Heavy, irregular menses are a hallmark of perimenopause and many treatment options are available. It’s also a time when conditions such as fibroids, adenomyosis and precancerous lesions which can cause these symptoms become more prevalent, and may need investigation and treatment.

Normal vs abnormal heavy bleeding

A woman’s cycles “swing all over the place” during perimenopause, so altered bleeding patterns are to be expected, notes gynaecologist and reproductive endocrinologist Dr John Eden, VMO and Head of the Menopause Clinic at The Royal Hospital for Women and Conjoint Professor at the School of Women’s and Children’s Health, UNSW.

“If it’s a very low oestrogen month, you may not have a period, or if you have a period at all, it’s very light.

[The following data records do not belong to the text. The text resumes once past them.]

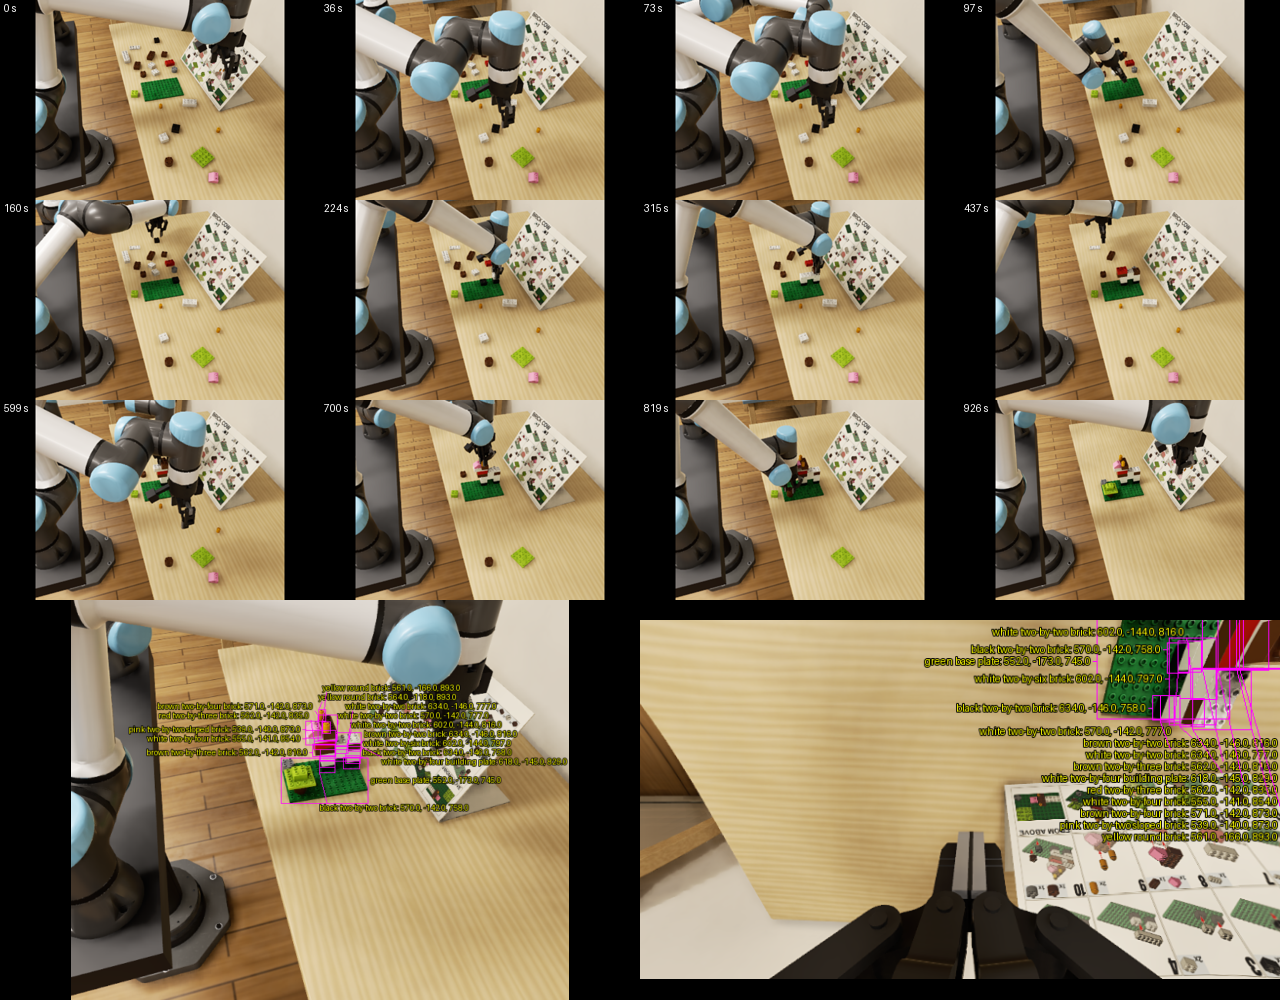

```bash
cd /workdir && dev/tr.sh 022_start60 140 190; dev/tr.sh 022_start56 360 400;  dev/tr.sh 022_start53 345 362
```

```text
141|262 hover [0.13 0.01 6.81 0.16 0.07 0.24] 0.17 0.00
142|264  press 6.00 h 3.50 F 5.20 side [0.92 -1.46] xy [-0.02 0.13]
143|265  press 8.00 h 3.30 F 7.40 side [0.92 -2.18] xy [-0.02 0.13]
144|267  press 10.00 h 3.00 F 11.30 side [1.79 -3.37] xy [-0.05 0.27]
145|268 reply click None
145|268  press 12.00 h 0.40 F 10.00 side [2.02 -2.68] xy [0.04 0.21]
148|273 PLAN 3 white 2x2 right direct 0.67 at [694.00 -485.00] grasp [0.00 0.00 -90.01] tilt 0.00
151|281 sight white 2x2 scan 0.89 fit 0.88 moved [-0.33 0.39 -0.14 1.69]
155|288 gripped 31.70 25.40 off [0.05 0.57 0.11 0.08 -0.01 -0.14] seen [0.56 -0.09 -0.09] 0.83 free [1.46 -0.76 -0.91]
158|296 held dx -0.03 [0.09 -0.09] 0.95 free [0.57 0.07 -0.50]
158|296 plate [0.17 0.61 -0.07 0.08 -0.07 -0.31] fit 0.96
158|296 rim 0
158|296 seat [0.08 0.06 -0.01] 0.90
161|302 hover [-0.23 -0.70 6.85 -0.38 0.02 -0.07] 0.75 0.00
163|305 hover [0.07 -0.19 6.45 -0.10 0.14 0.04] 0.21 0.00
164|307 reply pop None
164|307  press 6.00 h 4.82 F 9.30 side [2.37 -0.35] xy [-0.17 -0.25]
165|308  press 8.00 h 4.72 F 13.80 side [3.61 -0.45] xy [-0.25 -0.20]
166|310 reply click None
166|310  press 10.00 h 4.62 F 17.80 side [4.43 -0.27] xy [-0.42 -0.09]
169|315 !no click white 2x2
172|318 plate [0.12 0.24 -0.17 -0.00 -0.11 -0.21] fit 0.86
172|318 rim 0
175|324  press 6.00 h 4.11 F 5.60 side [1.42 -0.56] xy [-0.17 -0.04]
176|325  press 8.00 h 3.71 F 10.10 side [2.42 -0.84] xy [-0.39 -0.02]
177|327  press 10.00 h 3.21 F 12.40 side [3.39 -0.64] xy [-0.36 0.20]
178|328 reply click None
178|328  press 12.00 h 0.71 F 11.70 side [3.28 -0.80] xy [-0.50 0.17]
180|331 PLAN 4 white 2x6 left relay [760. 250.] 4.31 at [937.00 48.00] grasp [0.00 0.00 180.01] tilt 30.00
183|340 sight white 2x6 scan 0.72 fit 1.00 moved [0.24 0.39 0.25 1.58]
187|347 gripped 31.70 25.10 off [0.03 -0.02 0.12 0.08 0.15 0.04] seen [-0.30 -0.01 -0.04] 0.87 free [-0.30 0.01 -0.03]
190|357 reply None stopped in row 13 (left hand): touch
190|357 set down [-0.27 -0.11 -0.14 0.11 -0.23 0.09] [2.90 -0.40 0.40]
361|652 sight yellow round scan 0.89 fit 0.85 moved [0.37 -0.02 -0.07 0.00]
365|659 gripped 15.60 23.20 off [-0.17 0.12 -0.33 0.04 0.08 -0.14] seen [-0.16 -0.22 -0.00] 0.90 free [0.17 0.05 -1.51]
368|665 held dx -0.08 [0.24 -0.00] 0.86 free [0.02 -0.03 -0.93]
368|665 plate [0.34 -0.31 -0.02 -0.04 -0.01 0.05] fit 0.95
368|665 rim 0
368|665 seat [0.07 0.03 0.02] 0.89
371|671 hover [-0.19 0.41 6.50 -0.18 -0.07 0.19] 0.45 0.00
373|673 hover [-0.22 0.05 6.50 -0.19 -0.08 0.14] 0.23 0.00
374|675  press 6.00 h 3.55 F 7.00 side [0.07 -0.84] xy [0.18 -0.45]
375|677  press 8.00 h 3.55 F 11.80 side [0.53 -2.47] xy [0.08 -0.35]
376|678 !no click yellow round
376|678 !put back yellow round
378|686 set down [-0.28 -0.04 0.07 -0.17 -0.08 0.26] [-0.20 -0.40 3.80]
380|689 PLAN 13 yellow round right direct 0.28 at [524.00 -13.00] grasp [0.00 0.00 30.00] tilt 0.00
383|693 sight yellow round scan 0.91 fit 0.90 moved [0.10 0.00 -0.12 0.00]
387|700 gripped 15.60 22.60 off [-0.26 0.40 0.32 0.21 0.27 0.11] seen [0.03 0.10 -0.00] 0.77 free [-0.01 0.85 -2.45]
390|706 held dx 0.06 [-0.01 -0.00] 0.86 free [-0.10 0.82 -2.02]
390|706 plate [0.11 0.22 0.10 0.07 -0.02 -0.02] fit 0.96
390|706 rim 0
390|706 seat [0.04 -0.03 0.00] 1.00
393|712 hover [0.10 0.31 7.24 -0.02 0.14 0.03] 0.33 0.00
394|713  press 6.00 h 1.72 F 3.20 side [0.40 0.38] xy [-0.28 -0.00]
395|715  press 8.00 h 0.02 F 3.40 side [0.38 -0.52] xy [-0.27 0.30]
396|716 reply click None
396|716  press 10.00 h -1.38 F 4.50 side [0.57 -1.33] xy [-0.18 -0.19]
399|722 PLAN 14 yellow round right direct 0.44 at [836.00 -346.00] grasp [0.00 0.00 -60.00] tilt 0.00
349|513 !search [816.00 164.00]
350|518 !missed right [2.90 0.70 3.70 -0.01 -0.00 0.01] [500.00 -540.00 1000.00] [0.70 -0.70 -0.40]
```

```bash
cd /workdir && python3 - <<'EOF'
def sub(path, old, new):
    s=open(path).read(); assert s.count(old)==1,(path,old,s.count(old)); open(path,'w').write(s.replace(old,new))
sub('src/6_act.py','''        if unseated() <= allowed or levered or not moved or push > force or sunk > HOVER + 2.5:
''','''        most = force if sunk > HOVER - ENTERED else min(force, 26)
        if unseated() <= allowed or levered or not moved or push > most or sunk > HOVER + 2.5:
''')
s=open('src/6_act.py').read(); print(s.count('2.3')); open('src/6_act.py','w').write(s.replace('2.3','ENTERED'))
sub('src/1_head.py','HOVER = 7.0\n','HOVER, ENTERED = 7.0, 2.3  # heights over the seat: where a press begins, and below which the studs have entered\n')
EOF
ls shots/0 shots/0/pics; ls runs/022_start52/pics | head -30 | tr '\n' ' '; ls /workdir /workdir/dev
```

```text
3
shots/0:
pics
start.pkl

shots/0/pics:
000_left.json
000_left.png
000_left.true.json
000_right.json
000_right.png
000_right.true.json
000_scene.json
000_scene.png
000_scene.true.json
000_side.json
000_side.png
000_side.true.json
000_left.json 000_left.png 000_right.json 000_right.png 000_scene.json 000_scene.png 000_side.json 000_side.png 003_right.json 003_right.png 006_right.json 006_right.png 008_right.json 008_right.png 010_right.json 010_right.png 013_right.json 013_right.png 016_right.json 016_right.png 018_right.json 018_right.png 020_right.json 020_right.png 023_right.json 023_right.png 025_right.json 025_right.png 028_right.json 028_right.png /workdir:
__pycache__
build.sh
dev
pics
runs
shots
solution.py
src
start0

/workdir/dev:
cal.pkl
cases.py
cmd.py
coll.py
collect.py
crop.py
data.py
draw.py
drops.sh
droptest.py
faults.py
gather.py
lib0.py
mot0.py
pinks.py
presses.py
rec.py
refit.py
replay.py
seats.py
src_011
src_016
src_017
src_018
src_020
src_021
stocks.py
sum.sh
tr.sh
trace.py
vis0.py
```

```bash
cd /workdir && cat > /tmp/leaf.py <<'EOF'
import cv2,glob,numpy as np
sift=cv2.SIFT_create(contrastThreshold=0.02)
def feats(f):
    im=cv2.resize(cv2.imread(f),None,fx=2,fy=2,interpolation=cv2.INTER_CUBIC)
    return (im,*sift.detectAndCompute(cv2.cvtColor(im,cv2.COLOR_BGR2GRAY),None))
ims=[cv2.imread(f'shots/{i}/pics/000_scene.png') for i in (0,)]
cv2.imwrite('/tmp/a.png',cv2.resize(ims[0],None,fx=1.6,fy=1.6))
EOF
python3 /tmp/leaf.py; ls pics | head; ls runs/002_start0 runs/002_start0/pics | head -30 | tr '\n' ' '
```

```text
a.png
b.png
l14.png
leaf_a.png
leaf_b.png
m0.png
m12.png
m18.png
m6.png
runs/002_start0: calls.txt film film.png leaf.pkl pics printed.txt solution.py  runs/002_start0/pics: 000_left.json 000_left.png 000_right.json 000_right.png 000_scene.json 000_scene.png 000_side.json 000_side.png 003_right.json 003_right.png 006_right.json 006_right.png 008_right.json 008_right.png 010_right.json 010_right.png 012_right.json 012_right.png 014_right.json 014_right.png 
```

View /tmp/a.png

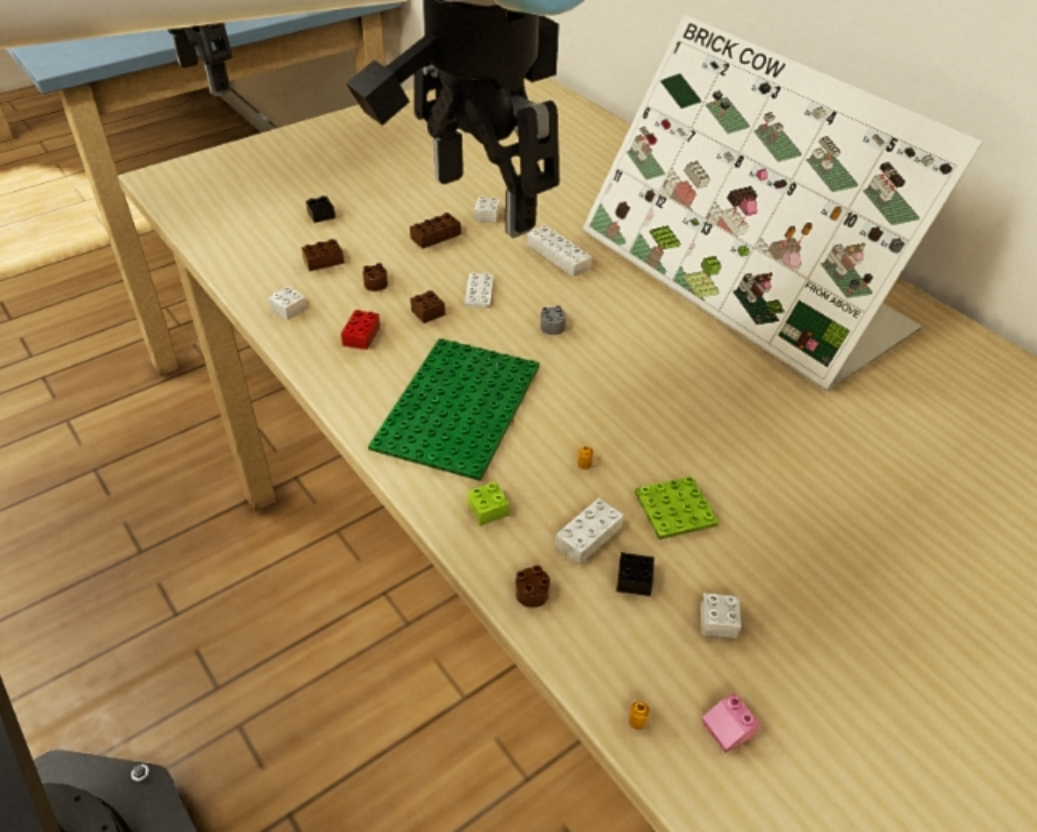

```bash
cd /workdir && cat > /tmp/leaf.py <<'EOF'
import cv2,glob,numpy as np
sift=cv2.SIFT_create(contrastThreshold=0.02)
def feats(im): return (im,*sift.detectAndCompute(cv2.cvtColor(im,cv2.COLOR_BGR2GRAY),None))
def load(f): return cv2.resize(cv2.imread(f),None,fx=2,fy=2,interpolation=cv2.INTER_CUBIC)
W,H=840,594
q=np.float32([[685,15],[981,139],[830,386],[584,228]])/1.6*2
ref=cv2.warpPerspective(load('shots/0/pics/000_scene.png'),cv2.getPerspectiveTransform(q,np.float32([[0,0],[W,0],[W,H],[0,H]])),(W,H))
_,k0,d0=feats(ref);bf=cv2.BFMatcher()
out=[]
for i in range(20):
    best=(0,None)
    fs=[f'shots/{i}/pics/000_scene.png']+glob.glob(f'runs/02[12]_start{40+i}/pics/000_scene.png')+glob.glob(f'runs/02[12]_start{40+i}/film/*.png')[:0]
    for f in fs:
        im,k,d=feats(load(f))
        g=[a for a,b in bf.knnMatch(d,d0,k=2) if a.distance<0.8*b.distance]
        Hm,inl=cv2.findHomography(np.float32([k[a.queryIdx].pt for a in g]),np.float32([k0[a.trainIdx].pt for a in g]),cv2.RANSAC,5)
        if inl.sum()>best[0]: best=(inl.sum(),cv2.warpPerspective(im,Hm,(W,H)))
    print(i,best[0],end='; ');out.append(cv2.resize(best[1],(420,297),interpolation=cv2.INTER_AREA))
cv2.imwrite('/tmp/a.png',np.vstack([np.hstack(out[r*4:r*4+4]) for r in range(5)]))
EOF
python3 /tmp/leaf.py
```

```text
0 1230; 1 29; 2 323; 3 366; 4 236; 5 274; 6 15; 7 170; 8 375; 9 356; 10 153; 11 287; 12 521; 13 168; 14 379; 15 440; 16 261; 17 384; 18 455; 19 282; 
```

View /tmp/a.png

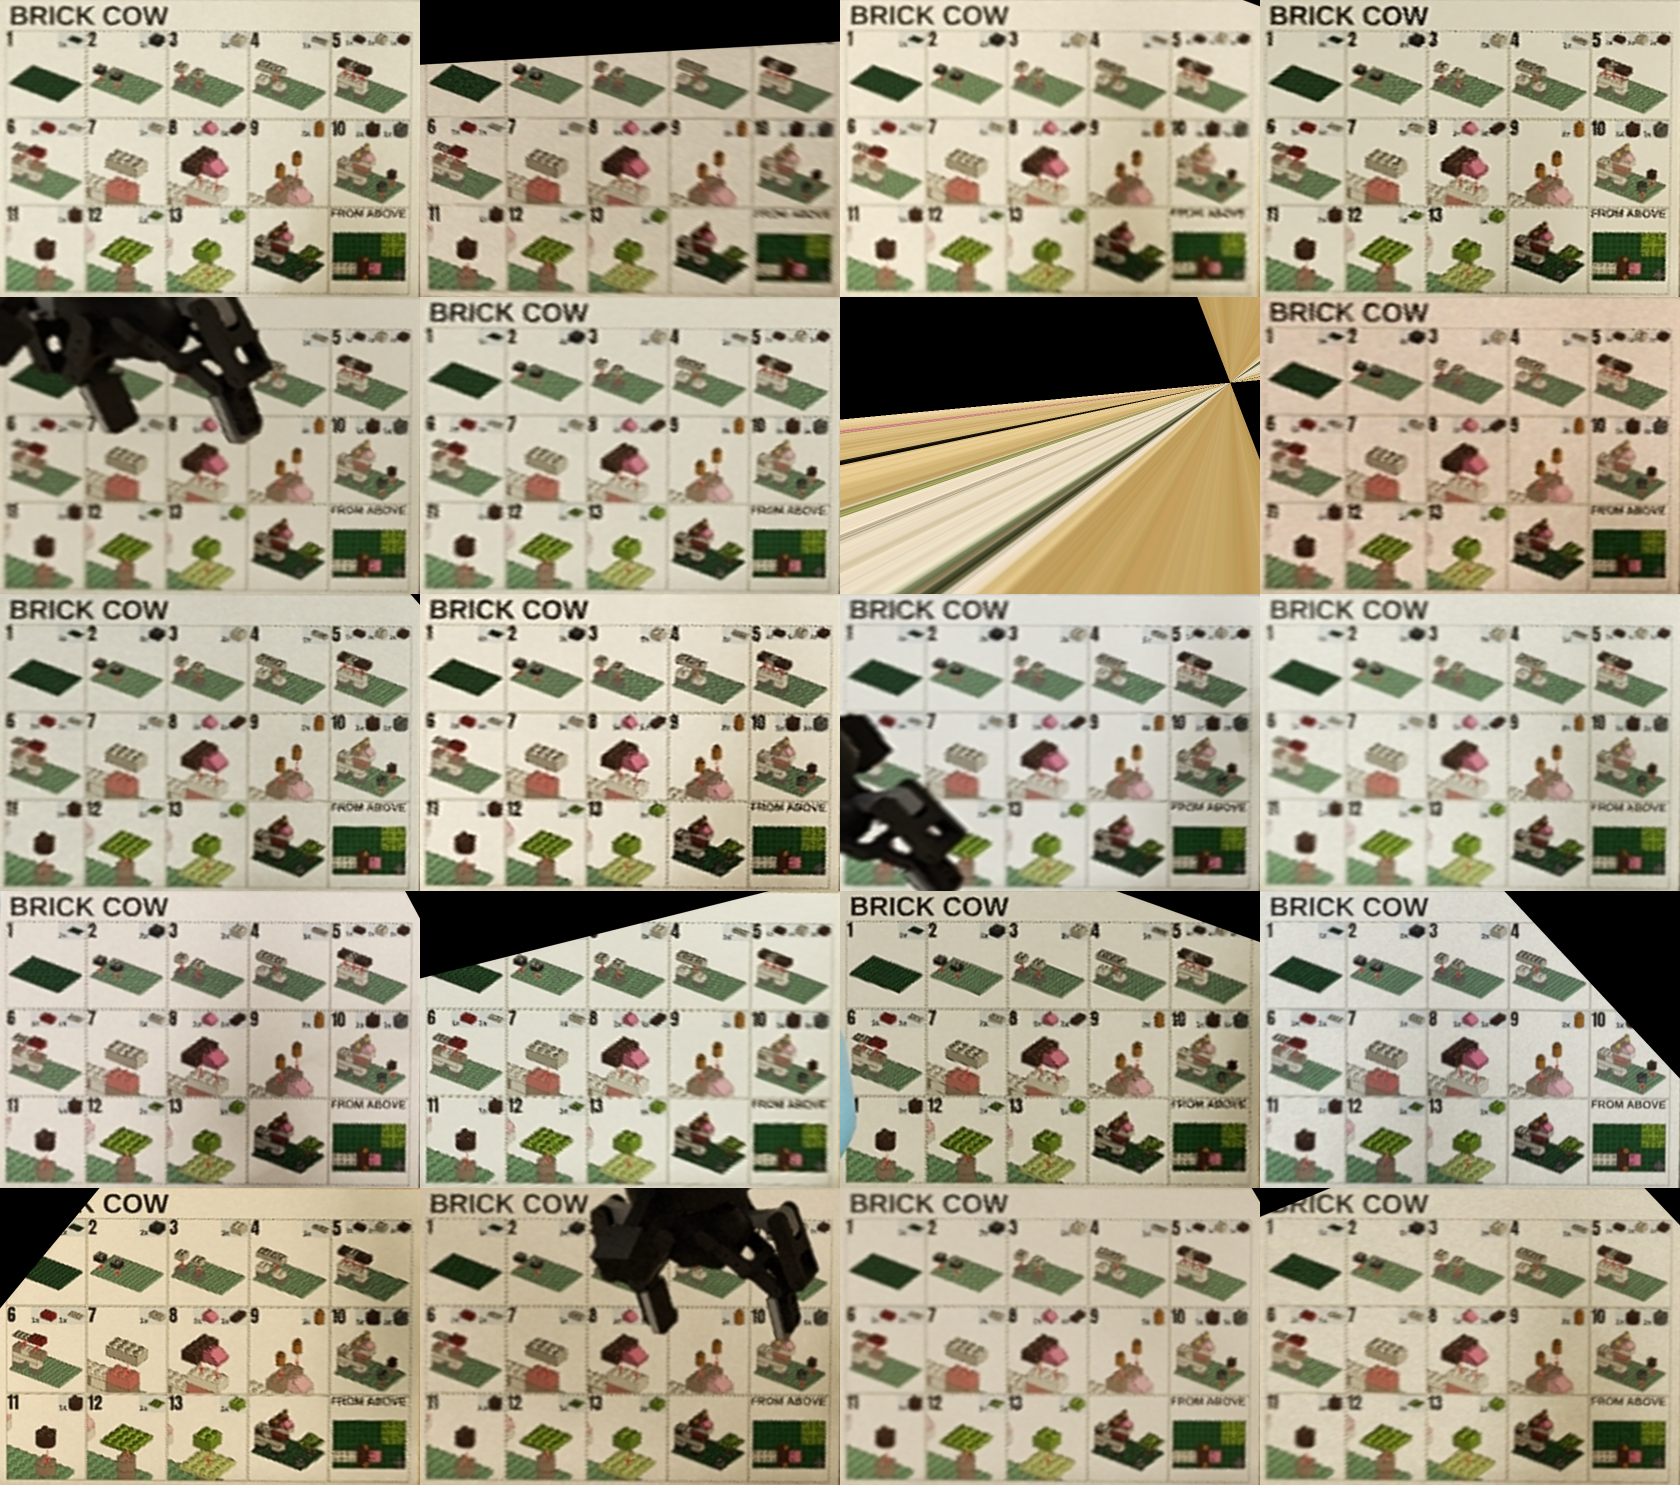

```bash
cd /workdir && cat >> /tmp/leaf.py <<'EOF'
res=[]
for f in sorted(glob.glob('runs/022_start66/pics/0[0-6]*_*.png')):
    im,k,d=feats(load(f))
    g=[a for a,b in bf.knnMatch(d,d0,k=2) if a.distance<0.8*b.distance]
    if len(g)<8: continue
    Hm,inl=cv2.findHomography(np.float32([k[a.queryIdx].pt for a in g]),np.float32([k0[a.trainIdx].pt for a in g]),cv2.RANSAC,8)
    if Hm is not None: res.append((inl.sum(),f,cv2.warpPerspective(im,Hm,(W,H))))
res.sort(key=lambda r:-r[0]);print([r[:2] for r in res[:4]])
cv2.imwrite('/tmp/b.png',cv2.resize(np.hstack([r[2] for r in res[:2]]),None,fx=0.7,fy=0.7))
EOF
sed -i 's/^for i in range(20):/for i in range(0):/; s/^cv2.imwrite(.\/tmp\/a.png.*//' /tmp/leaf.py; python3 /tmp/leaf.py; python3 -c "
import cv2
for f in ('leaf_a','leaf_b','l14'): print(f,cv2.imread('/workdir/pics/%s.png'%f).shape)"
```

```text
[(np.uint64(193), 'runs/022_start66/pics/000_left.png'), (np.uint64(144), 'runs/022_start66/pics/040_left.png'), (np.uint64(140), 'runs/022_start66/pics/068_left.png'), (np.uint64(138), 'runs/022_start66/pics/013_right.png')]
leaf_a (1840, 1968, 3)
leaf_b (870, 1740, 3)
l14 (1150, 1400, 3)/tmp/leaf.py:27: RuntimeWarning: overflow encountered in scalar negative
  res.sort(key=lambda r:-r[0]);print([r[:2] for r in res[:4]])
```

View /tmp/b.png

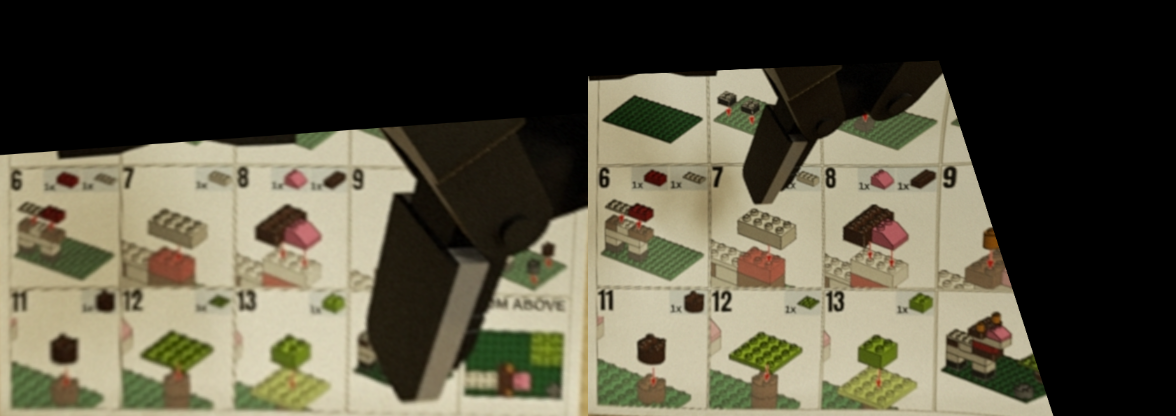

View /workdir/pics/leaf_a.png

And it’s not unusual for this to be followed by a huge surge of estrogen and sometimes bleeding can be so heavy a woman ends up in the emergency department,” he says.

So, what constitutes ‘heavy bleeding’?

According to RANZCOG and NICE Guidelines, heavy menstrual bleeding is best defined as an excessive loss of menstrual blood that disrupts a woman’s physical, emotional, social or material quality of life.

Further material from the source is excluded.